Monday, April 2, 2012

Random MONKEY-trucking! there are a half-dozen partial posts (by which, I mean pictures with at least half-interesting titles, if not decent text...or any text...) in my drafts folder, but instead--I think I will post some bullshite stream of consciousness cram. (That was a total accident, I meant to say "crap," but it made me think of the cramberries and giggle--so I am leaving it. We have covered the stubborn bit. Plus, until someone else is reading this, I figure I can be a self-indulgent ass...Like I usually am.)

Alright, so not related to anything: “Toddlers & Tiaras” is one of the most messed up things I have ever seen…It is almost enough to make me think booze and Netflix is a bad thing. Almost.

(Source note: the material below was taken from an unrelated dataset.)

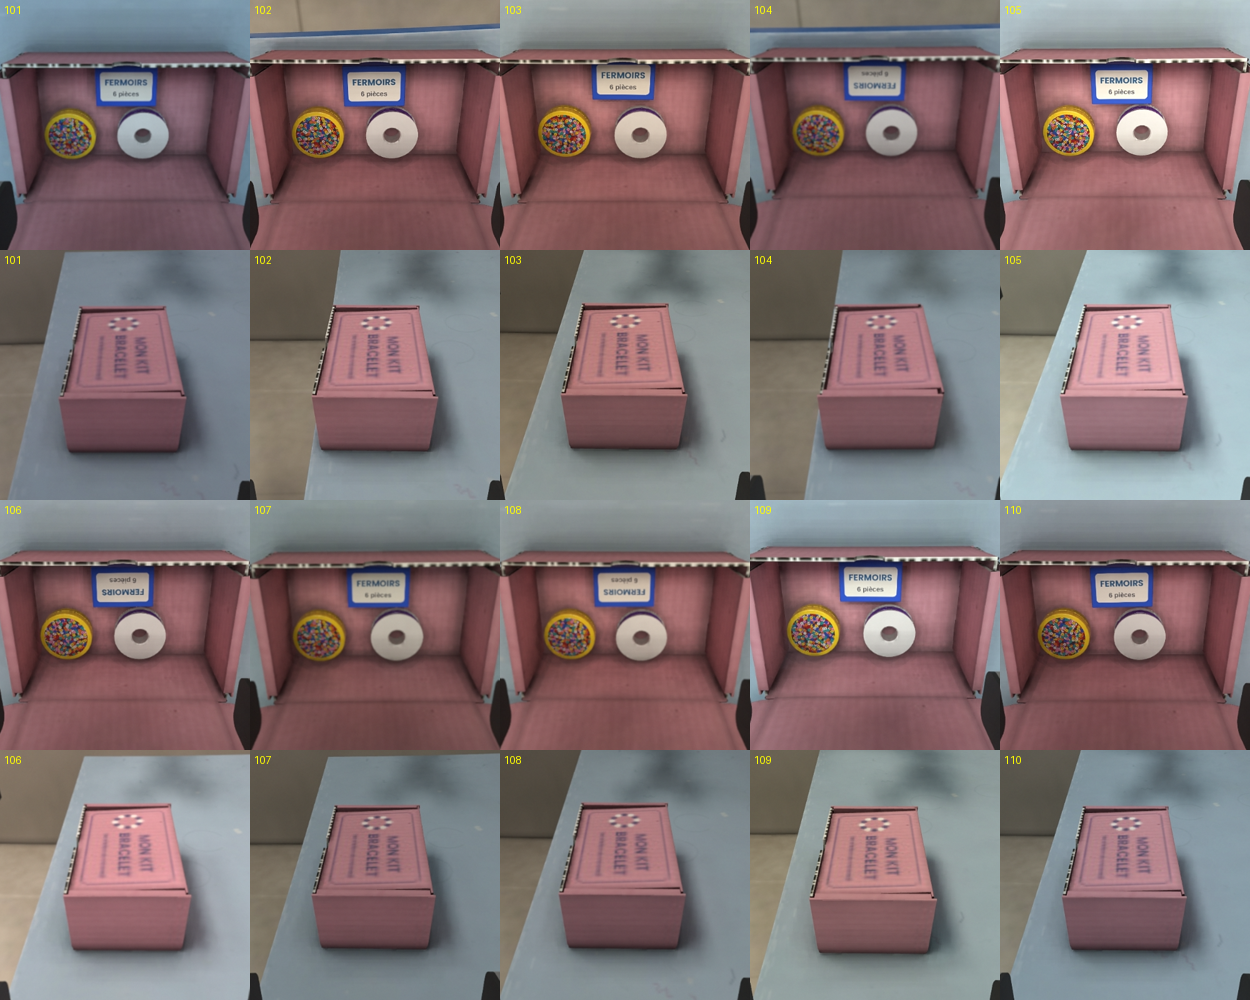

My only consolation is that it is not the kids who look nutso in the buttso on the show. That--and apparently it is educational. I will admit to being 3-deep tonight (I always giggle when I say that, but I mean drinks), but I am LEARNING shit.

A) There is/was a little 6-year-old girl in West Virginia simultaneously participating in wrestling and pageants. Each is creepy to some. Some find both creepy. But still--it shows breadth. At age 6.

B) According to this documentary (that sounds SO much classier than “reality show”), I have discovered that child pageants are a gathering place for gay (or pseudo-gay) men in West Virginia. It isn’t anything pervy! I want to be clear on that. But, apparently, they aren’t allowed to gather elsewhere in the state. As a result, they seemingly marry, have children, then coach those children in pageants, so they can finally achieve a more comfortable social setting.

C) The word “personality” is said no less than 24.78 bajillion times per pageant. “Personality” is a stand-in for everything from physical attractiveness, to expensive clothing, to dance skills.

D) Apparently, it is legal to dress a small child up as a dominatrix, have her dance provocatively in front of an audience, and then televise it.

E) Competition has become this bizarre mélange of speaking well of the competition, trying to cut everyone else down, taking any advantage you can buy, and awarding everyone a prize regardless of performance. My cow. I find this shit confusing, what the hell do little girls make of this? “Stab her in the back, but then give her a ribbon for taking it like a champ!’?

I don’t really have any Science. (But neither do most of the people who claim “Science”…one more shampoo telling me it is “Scientifically improved” and I am going to make some ad executive out there a shampoo pudding for dessert.) Here is what I do have: How many of these lessons have we not already learned from Disney? (How do I make the “registered trade-mark symbol”?)

Wow. I was going to tell you about how awesome mint juleps are…but clearly I need to go to bed. Insomnia (last night) is a bitch, and I will cut that bitch the first chance I get. (But I’ll give her a present if she takes it well.) In the mean time, I will publish this nonsense, take a shower, use my partner’s armpit as a hair-styling tool (I will explain later…maybe), and go the fuck to bed. Which is good. Now I have to have a mint julep again soon, so I can explain how awesome they are.

P.S. That picture is of a mint julep.

P.P.S. My initials are engraved on that cup.

P.P.P.S. Yes, I am a bad-ass-monkey-trucking-madam of an imbiber.